2nd Deputy Regent of North Central Timor
- In office 2005–2010
- President: Susilo Bambang Yudhoyono
- Governor: Piet Tallo
- Preceded by: Gabriel Manek
- Succeeded by: Aloysius Kobes

Personal details
- Born: 31 August 1972 Bijeli, East Noemuti, North Central Timor, East Nusa Tenggara, Indonesia
- Died: 27 March 2025 (aged 52) Biboki Anleu, North Central Timor, East Nusa Tenggara, Indonesia
- Party: NasDem Party
- Spouse: Kristiana Muki
- Children: 6
- Parent(s): Yakobus Manue Fernandez (father) Margaretha Hati Manhitu (mother)
- Alma mater: Nusa Cendana University (S.Pt.)
- Occupation: Politician

= Raymundus Sau Fernandes =

Indonesian politician (1972–2025)

Raymundus Sau Fernandes (31 August 1972 – 27 March 2025) was an Indonesian politician who served as the 9th Regent of North Central Timor for two terms, from 2010 to 2015 and from 2016 to 2021. He also held the position of Deputy Regent from 2005 to 2010.

== Life and career ==

=== Early life and education ===
Raymundus Sau Fernandes was born on 31 August 1972 in Bijeli, East Noemuti, North Central Timor, East Nusa Tenggara, Indonesia.

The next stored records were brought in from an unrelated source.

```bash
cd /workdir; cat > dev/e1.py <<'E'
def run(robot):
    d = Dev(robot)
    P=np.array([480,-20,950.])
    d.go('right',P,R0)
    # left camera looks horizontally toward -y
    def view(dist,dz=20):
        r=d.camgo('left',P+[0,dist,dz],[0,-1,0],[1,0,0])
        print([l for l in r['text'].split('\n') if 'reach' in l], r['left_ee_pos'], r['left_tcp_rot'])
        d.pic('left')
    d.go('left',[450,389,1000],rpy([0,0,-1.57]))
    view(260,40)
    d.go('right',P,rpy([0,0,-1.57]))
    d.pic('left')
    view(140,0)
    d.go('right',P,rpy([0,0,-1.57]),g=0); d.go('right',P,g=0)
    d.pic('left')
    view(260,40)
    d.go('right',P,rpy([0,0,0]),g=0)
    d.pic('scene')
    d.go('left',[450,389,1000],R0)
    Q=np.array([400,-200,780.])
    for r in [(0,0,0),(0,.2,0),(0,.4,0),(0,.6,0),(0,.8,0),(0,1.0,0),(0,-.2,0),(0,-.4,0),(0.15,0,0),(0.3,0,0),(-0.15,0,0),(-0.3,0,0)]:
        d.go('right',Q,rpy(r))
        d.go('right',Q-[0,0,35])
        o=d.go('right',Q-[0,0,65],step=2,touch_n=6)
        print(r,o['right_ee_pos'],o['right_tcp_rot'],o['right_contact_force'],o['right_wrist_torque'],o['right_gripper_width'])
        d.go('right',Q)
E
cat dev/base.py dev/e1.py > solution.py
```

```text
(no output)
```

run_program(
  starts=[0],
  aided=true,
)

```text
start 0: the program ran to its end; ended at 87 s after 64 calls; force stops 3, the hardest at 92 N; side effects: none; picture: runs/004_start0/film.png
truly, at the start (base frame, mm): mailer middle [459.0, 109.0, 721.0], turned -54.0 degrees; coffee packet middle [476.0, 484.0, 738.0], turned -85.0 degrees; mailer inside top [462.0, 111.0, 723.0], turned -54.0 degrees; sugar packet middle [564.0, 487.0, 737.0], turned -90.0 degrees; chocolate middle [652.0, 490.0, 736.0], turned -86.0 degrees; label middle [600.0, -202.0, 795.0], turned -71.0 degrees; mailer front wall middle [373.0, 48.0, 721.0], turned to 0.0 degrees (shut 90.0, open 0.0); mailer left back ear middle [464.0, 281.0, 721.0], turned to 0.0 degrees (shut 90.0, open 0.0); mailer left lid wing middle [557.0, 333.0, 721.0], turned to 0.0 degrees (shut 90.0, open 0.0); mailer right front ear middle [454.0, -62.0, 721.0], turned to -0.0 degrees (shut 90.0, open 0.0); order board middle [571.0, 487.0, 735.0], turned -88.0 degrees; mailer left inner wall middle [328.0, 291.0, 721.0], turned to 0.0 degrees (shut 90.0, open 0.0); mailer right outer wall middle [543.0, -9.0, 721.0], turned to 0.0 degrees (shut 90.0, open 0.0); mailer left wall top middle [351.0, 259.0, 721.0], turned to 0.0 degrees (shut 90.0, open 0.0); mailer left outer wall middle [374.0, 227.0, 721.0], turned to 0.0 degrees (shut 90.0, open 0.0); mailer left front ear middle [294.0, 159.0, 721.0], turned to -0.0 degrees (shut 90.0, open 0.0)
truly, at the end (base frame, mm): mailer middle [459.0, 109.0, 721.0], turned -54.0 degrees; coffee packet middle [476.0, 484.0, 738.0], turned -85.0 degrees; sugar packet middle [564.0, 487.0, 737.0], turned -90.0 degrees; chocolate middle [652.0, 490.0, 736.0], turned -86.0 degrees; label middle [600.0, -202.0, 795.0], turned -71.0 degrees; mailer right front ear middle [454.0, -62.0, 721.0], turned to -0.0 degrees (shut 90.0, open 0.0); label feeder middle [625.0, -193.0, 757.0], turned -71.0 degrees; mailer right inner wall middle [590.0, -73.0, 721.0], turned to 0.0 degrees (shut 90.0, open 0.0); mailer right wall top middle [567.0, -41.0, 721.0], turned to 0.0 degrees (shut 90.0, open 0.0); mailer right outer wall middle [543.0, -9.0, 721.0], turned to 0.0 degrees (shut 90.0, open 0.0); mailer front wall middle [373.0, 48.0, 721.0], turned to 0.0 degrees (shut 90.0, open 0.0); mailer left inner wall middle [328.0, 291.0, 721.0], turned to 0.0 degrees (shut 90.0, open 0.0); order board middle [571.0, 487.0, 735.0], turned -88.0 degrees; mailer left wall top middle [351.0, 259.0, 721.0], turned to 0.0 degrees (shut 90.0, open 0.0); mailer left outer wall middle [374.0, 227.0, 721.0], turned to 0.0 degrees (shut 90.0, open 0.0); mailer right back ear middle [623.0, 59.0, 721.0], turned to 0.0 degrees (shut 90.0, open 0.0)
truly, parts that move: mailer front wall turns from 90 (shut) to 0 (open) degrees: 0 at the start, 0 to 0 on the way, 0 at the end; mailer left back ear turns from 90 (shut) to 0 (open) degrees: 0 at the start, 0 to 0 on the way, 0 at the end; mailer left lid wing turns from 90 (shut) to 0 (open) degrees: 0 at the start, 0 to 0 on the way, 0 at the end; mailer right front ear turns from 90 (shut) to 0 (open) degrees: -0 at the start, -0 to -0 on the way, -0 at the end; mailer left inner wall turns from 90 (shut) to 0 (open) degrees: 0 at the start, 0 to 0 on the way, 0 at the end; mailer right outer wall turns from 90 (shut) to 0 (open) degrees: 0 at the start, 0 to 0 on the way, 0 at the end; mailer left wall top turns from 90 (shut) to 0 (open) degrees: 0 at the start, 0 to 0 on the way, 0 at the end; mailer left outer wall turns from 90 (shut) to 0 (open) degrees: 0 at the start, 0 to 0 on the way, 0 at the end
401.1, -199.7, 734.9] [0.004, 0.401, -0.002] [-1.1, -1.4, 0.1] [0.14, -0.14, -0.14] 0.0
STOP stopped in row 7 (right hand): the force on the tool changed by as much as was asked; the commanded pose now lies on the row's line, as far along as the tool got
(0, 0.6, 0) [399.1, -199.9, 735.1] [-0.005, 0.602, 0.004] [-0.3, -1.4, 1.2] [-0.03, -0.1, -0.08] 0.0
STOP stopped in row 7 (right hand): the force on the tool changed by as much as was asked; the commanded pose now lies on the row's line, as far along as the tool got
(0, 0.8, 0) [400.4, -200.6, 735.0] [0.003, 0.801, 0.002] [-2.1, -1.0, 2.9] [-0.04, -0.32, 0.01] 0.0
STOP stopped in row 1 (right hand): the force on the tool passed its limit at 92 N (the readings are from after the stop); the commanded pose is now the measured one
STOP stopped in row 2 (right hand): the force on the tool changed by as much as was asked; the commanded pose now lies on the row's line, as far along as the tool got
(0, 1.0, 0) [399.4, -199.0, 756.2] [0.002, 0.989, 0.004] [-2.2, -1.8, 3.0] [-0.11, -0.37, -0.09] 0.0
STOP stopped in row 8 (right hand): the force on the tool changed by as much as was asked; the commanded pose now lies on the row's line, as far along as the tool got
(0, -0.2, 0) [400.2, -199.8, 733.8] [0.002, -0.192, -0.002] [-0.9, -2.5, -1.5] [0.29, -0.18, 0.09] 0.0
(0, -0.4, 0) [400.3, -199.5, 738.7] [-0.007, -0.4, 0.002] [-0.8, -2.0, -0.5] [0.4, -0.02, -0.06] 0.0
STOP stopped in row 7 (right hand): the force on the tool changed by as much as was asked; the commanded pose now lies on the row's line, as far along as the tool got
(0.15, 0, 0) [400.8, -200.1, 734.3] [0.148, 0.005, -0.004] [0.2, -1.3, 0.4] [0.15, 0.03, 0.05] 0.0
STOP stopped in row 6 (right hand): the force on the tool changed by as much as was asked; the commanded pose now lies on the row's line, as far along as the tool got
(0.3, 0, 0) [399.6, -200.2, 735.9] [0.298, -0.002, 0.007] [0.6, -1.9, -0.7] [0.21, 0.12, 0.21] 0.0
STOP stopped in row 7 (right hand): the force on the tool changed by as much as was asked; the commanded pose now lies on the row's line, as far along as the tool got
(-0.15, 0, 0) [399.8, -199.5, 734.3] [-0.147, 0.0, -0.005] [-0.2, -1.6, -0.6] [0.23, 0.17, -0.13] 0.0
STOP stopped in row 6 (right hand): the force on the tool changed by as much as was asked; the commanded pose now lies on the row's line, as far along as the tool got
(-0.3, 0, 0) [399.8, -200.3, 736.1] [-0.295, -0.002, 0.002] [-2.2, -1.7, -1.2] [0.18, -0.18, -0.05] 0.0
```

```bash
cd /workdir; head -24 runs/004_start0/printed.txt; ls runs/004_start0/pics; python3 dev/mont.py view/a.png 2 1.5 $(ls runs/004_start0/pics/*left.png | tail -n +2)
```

He was the son of Yakobus Manue Fernandez and Margaretha Hati Manhitu. Fernandes graduated from Nusa Cendana University with a degree in Animal husbandry( S.Pt.).

=== Political career ===
Fernandes began his political career as the 2nd Deputy Regent of North Central Timor, serving from 2005 to 2010 under Governor Piet Tallo during Susilo Bambang Yudhoyono's presidency. He succeeded Gabriel Manek and was succeeded by Aloysius Kobes.

In 2010, Fernandes was elected Regent of North Central Timor, serving until 21 December 2015. His first term spanned the presidencies of Susilo Bambang Yudhoyono and Joko Widodo, with Frans Lebu Raya as governor. He succeeded Gabriel Manek and was followed by Benediktus Polo Maing as acting regent.

Fernandes was re-elected and sworn in for a second term on 17 February 2016, serving until 17 February 2021 under President Joko Widodo. During this period, he worked with governors Frans Lebu Raya, Robert Simbolon (acting), and Viktor Laiskodat, with Aloysius Kobes as his deputy. He succeeded Benediktus Polo Maing (acting) and was succeeded by Fransiskus Fay (interim) and later Juandi David.

Affiliated with the NasDem Party, Fernandes focused his political career on local governance in North Central Timor.

=== Personal life and death ===
Fernandes was married to Kristiana Muki, with whom he had six children. He maintained ties to his home region throughout his life.

On 27 March 2025, Fernandes drowned in Biboki Anleu, North Central Timor. He was 52.